This two-year degree program of study leads to transfer to a four-year college where students can continue their education and pursue an Ethnic Studies major, which includes comparative Ethnic Studies, Latinx Studies, Chicanx Studies, Black/African American Studies, Asian American and Asian Pacific Islander Studies, and Indigenous/Native American Studies. As a discipline, Ethnic Studies provides pedagogical, intellectual, and social benefits through its curriculum and community and student-centered approach to scholarship. Ethnic Studies empowers students as holders and creators of knowledge. When they enter the classroom spaces, they are students, leaders, and educators. Ethnic Studies affirms community cultural wealth, decolonizes racist systemic practices, and provides a space for healing, transformative and anti-racist education, and community building. Ethnic Studies creates bridges across racial differences while celebrating diversity.
An Associate of Arts Degree in Ethnic Studies offers a transdisciplinary approach to the study of racialized communities, which includes Black/African American, Latinx/Chicanx, Asian American and Asian Pacific Islander, and Indigenous/Native American communities. The transdisciplinary approach incorporates theories of race and ethnicity as it challenges dominant normative stories that can be found in identity politics, culture, art, literature, politics, history, and local and global society. The program provides practical training for careers in education, politics, social work, counseling and psychology, nonprofit work, the fine arts, and many related fields that rely on the ability to work with a culturally diverse population. The degree requires a minimum of 18 units lower division work in Ethnic Studies and is combined with the California State General Education Pattern to prepare students to take upper division courses at a California State University.
Ethnic Studies operates from the understanding that race and racism continue to have profound powerful social and cultural forces in American society. It resists all forms of colonialism and resists the systemic manifestations through its very existence in academia. Students who earn an Associate in Arts Degree in Ethnic Studies will be educated politically, socially, and economically and will use this knowledge to enact social justice, encourage social responsibility, and create social change in any area of work that they enter. The degree requires a minimum of 18 units lower division work in Ethnic Studies and related disciplines combined with the California State General Education Pattern to prepare students to take upper division courses at a California State University.
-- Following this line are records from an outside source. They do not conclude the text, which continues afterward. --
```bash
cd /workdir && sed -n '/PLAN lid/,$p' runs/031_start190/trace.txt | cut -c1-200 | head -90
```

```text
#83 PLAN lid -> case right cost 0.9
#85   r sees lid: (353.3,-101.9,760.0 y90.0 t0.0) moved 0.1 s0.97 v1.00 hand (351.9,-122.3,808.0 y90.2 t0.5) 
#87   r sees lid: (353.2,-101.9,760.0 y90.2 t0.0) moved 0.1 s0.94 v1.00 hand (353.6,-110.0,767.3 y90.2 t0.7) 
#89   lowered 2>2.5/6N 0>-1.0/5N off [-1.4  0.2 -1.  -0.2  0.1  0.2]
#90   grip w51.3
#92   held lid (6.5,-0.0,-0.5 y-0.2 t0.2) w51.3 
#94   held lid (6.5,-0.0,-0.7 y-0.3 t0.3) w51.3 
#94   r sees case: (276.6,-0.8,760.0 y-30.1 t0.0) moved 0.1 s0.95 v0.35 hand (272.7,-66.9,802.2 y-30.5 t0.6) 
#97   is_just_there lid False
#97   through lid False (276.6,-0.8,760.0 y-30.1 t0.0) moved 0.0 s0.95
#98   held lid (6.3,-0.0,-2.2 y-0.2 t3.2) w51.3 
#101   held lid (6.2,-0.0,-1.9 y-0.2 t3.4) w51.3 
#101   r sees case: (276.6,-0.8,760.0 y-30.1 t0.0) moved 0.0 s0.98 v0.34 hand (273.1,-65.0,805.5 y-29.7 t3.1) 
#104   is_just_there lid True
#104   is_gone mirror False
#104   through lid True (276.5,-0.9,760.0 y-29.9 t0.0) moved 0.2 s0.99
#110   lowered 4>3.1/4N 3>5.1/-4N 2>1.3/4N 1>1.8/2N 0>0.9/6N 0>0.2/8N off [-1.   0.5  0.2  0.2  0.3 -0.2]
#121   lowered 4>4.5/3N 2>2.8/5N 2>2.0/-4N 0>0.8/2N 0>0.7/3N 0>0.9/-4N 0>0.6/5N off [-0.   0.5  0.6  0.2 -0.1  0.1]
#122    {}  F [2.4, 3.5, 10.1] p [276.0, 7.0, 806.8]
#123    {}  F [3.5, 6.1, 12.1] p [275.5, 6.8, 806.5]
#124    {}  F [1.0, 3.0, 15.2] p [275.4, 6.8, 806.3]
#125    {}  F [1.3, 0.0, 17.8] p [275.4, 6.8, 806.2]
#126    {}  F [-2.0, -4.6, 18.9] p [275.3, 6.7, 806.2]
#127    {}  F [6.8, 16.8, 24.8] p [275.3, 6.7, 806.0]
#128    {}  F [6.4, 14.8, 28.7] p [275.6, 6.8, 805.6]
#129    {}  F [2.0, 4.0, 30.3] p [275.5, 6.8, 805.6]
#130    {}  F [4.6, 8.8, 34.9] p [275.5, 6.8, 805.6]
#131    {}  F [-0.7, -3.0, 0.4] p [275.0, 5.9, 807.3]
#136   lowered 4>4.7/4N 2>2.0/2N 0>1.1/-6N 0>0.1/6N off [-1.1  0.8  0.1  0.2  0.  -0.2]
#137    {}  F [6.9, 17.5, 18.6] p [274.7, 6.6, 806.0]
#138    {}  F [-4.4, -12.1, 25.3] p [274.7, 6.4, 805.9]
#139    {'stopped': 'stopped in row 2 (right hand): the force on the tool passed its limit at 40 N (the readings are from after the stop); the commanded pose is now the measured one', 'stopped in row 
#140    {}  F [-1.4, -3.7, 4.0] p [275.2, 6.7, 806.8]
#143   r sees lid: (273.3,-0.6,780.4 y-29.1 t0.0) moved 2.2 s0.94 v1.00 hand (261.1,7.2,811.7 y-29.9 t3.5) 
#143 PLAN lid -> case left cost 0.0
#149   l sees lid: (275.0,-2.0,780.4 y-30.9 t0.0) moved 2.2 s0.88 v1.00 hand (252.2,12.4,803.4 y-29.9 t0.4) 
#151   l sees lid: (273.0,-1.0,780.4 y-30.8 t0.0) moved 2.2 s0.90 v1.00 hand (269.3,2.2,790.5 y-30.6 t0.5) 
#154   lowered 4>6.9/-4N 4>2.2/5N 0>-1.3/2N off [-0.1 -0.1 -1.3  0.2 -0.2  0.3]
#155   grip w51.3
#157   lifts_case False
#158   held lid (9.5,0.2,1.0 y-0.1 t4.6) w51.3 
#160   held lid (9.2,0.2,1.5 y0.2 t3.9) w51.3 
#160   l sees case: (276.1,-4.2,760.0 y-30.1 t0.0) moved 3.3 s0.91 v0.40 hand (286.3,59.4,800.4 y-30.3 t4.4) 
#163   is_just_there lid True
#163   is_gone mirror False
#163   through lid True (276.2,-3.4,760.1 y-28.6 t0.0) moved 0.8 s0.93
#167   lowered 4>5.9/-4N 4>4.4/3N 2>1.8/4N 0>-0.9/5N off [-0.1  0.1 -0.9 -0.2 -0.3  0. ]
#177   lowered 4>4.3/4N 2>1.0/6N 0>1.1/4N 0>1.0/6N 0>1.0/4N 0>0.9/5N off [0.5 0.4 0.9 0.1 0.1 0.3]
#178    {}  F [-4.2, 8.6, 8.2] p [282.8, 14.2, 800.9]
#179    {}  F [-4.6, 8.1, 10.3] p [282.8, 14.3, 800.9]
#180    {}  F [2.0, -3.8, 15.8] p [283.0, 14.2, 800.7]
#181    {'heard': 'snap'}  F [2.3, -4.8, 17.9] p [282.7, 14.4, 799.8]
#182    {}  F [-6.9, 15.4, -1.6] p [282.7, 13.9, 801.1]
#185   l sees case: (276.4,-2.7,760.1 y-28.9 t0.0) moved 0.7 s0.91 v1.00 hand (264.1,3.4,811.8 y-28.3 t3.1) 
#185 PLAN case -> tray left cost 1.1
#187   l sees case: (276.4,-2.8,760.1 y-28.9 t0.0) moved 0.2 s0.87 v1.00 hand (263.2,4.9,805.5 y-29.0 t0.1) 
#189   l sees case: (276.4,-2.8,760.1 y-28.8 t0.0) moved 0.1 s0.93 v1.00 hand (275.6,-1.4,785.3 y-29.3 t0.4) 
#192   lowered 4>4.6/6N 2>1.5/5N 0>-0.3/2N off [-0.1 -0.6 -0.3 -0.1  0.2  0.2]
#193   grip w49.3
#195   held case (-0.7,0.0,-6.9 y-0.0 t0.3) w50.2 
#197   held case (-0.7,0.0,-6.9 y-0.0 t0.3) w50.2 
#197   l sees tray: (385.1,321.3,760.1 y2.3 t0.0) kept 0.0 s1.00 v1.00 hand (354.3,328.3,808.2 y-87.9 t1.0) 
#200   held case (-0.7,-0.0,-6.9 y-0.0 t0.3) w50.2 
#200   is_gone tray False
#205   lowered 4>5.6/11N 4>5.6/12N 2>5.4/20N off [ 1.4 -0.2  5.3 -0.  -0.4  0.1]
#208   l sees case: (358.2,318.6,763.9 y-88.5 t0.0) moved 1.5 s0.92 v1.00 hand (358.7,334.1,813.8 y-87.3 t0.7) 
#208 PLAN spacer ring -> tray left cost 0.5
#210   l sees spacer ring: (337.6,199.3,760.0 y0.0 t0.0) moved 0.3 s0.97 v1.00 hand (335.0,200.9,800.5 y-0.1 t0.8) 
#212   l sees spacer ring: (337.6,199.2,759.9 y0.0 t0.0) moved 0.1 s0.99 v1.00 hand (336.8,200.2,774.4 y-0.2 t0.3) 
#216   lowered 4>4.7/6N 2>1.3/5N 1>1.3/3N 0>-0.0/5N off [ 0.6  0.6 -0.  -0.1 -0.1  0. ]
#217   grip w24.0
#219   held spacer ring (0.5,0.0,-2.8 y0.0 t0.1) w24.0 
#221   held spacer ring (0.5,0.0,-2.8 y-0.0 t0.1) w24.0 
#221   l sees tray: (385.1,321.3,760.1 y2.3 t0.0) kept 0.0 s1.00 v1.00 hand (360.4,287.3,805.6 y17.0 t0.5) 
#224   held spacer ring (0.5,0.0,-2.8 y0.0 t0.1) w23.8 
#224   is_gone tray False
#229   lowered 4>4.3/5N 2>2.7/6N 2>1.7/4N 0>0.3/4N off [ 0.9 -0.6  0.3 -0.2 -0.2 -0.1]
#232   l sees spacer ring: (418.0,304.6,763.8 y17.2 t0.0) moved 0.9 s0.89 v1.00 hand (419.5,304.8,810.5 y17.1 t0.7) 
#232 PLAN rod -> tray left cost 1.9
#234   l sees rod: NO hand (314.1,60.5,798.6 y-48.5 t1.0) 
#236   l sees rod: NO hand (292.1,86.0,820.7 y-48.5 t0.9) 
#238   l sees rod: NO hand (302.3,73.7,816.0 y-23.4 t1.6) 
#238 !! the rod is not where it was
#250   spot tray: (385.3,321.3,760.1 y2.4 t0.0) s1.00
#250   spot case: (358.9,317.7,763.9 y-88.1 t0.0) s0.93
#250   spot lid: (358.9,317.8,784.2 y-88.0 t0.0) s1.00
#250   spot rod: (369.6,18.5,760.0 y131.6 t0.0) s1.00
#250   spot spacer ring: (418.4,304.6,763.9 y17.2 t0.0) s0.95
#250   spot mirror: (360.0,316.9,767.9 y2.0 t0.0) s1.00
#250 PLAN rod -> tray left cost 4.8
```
Courses in the Ethnic Studies degree will center the epistemic knowledge and pedagogies of Black/African Americans, Asian Americans and Asian Pacific Islander, Chicanx and Latinx, and Indigenous/Native American peoples of the United States. The methodological framing emphasizes structural dimensions of race and racism and associated cultural dimensions.
Program Learning Outcomes
1. Analyze and articulate racial topics, such as racism, racialization, ethnicity, equity, ethno-centrism, eurocentrism, white supremacy, self-determination, liberation, decolonialization, etc.
2. Apply theory and knowledge produced by Native Americans/Indigenous, African Americans, Asian Americans and Asian Pacific Islanders, and Chicanx/Latinx communities to describe critical events, histories, cultures, intellectual traditions, contributions, lived experiences, and social struggles of those groups with a particular emphasis on agency and group affirmation.
3. Critically analyze intersections of race and racism as they relate to class, gender, sexuality, religion, spirituality, national origin, immigration status, ability, tribal citizenship, sovereignty language, age, and ability.
4. Critically review how struggle, resistance, racial and social justice, solidarity, and liberation as experienced and enacted by Native Americans/Indigenous, African Americans, Asian Americans and Asian Pacific Islanders, and Chicanx/Latinx communities are relevant to current and structural issues such as communal, national, international, and transnational politics, that could include topics such as immigration, reparations, language politics, etc.
5. Describe and actively engage with anti-racist and anti-colonial issues and the practices and movements in Native Americans/Indigenous, African Americans, Asian Americans and Asian Pacific Islanders, and Chicanx/Latinx communities as they work toward a just and equitable society.